Why the Media Fixation on “Transit is Failing” Stories?

Recently, I took issue with the Los Angeles Times for telling a  “ridership is falling” story, even as they published a chart that cast doubt on that claim.

Now here comes the same distortion in Silicon Valley’s San Jose Mercury News.  Look at the chart:

20160415_101955_SJM-VTA-0418-90_300

The chart title contradicts the chart.  The transit agency’s ridership has not been in any serious decline since 2005.  The truth is that it fell steeply from 2000 to 2005, and had a small drop in ’09-10 related to the financial crisis and related service cuts.  Otherwise, ridership has been tracking pretty well with population.

Now, here’s how the Mercury News spins it:

Staggering drop in VTA bus ridership may signal dramatic changes

Despite a Santa Clara Valley population and jobs boom, ridership on buses and light-rail trains has dropped a staggering 23 percent since 2001, forcing the Valley Transportation Authority to consider its biggest shake-up ever in transit service.

 The decline comes as new BART service into the South Bay is projected to spill 23,000 more transit riders into the VTA region next year.
As their own chart shows, ridership is down since 2000 but up since 2005.  The Mercury News is just playing the old arbitrary starting year game.  If you want to tell a story about ridership collapse, just pick a high starting year for your comparison.  If you want to tell a story about ridership soaring, pick a low starting year.  Both kinds of stories are bogus.

From this silliness, the article above spins vast webs of misinformation. Notice how you’re supposed to conclude …

  • … that VTA is in a crisis today.  No, VTA was in crisis 10-15 years ago, and had a bad year during the financial crisis, when everyone else did, too.
  • … that VTA is falling behind recent growth in population and jobs.  Again, just look at the chart!
  • … that VTA’s supposed crisis is some kind of failure to meet the opportunity presented  by the BART extension.  No: The BART extension is happening now, the “crisis” happened over a decade ago.
  • … that a ridership “crisis” is forcing VTA’s hand.  Yes, ridership is lower than we want it to be, but that’s not because of a “crisis.”  It’s because ambitions for public transit are rising as it becomes clear to more people that cars are incapable of serving the region’s growth.

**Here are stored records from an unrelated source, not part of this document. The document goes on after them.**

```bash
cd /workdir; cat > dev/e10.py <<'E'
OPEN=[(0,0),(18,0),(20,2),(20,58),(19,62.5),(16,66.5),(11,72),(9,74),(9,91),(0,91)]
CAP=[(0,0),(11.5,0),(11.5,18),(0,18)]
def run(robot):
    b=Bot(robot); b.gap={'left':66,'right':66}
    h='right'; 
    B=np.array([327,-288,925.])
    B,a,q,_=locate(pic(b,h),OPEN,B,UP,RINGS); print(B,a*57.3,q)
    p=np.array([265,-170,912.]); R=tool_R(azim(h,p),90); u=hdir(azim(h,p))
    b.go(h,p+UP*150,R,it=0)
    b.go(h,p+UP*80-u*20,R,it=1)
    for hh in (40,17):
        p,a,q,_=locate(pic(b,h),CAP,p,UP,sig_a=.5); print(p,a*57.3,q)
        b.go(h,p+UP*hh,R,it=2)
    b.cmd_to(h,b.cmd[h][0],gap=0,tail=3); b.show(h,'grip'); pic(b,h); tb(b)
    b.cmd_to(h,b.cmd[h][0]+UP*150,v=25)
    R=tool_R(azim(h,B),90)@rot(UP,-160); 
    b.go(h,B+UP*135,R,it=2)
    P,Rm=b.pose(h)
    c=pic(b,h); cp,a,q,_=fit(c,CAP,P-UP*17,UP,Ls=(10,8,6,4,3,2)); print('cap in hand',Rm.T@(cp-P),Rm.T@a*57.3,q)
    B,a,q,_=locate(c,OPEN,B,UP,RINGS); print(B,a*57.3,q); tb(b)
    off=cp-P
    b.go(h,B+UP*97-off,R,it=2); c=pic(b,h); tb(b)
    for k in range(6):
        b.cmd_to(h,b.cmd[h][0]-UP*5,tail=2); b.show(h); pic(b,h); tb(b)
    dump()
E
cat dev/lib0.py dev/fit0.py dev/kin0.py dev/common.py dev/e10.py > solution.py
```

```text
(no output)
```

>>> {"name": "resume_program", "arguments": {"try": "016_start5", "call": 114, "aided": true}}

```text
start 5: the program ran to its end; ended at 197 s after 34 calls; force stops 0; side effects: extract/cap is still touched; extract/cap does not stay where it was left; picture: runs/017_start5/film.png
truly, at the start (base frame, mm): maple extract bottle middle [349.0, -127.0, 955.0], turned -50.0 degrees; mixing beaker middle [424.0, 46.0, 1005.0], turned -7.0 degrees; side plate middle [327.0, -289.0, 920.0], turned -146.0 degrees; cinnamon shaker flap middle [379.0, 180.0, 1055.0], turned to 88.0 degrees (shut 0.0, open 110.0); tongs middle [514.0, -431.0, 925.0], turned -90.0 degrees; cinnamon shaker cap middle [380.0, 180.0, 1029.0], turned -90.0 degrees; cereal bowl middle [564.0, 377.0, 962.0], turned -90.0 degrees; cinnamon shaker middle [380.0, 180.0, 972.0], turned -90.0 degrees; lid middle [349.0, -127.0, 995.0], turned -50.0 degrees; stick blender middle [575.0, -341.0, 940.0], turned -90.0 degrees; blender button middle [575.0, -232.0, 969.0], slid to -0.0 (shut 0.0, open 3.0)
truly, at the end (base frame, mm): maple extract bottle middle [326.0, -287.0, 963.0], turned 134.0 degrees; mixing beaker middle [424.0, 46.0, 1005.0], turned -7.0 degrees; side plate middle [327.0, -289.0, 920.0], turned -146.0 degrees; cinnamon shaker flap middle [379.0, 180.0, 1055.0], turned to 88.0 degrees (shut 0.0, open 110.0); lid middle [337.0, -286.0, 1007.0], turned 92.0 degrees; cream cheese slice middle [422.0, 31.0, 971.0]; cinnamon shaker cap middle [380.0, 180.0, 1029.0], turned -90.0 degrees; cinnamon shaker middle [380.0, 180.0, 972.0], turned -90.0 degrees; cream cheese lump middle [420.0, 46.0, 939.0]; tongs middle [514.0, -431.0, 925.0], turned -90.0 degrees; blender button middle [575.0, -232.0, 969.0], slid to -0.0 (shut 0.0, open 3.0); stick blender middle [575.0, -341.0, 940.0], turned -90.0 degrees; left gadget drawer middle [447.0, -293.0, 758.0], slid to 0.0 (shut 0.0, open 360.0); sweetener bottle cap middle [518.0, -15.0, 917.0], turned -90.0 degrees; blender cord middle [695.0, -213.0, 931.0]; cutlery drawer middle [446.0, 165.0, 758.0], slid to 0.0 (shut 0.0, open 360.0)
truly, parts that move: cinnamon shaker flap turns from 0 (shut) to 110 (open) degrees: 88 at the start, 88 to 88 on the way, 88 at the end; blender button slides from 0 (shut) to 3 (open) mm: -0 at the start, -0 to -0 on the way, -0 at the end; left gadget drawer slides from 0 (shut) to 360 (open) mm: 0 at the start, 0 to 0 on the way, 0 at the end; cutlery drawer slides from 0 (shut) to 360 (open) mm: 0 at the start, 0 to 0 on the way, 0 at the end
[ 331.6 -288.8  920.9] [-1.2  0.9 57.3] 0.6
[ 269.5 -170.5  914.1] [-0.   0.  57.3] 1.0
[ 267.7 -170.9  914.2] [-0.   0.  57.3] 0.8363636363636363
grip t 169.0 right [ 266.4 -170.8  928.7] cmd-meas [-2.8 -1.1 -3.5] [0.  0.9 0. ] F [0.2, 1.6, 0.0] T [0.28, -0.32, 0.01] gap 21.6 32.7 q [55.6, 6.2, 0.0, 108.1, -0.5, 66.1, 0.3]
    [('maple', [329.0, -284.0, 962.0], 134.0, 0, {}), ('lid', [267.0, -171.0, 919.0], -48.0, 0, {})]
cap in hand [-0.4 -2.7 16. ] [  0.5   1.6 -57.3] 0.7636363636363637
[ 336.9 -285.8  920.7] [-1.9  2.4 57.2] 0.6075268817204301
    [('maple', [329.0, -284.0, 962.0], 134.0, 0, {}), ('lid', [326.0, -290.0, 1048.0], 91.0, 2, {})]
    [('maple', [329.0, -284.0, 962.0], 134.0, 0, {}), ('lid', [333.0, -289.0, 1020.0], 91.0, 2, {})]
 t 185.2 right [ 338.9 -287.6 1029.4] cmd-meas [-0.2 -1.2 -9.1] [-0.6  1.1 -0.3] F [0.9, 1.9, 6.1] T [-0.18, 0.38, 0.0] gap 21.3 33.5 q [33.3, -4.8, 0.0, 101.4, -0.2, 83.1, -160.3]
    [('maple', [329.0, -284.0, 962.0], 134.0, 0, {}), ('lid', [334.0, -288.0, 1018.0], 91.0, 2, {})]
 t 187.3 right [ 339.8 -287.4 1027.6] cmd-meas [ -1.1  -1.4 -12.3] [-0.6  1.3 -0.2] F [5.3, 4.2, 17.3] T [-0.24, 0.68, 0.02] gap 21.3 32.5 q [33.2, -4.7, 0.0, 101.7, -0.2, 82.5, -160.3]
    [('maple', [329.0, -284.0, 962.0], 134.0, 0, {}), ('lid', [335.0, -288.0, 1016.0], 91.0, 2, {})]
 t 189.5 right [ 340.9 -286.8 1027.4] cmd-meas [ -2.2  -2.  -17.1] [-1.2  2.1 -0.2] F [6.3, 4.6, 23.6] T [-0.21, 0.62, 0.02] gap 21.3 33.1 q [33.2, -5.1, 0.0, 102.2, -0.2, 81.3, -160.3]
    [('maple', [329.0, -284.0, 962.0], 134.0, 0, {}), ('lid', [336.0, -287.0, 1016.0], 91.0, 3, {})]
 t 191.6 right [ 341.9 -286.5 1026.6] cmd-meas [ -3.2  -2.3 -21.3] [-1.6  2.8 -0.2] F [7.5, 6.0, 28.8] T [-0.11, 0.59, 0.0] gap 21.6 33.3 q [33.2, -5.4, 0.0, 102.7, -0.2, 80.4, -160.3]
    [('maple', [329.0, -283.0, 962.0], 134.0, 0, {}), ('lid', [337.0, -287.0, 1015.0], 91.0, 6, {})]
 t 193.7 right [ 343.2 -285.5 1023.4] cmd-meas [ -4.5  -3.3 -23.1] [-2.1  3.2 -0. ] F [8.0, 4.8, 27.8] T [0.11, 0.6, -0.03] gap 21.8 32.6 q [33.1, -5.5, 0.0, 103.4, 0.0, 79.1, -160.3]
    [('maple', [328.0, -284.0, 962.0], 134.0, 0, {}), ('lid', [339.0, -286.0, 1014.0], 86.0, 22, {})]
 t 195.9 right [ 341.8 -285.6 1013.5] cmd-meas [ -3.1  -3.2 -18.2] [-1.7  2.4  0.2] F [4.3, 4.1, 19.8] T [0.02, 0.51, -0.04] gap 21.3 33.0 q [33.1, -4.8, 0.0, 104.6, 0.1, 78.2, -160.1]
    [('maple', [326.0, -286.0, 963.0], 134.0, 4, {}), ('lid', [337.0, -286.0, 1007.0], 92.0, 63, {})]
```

When we look at this piece together with Laura Nelson’s recent Los Angeles Times piece, then, the only interesting question is this: Why are newspapers so desperate to tell “transit in crisis” stories?

Why is this story what everyone supposedly wants to hear? Why do we see this hysterical spin over and over, even when the very same article contains a chart telling a different story?

There’s no doubt that the San Jose / Silicon Valley transit system isn’t what citizens want it to be.  That’s why we’re working with the agency.  But the issue is not that these agencies are in crisis; it’s that citizens’ expectations of them are higher than they have been in the past.  Most transit staffers I know, including those at VTA, spend all their time looking for ways to meet those higher expectations.

But if you wonder why transit agencies can sometimes seem defensive, imagine how you would feel if everything you did was slammed in the media using simple distortions like the arbitrary starting year.  Would you remain cheerful, open-minded, and ready to take risks for a better world?

 

Chart: San Jose Mercury News, from a chart in our own Choices Report, which is downloadable at the bottom of this page.

20 Responses to Why the Media Fixation on “Transit is Failing” Stories?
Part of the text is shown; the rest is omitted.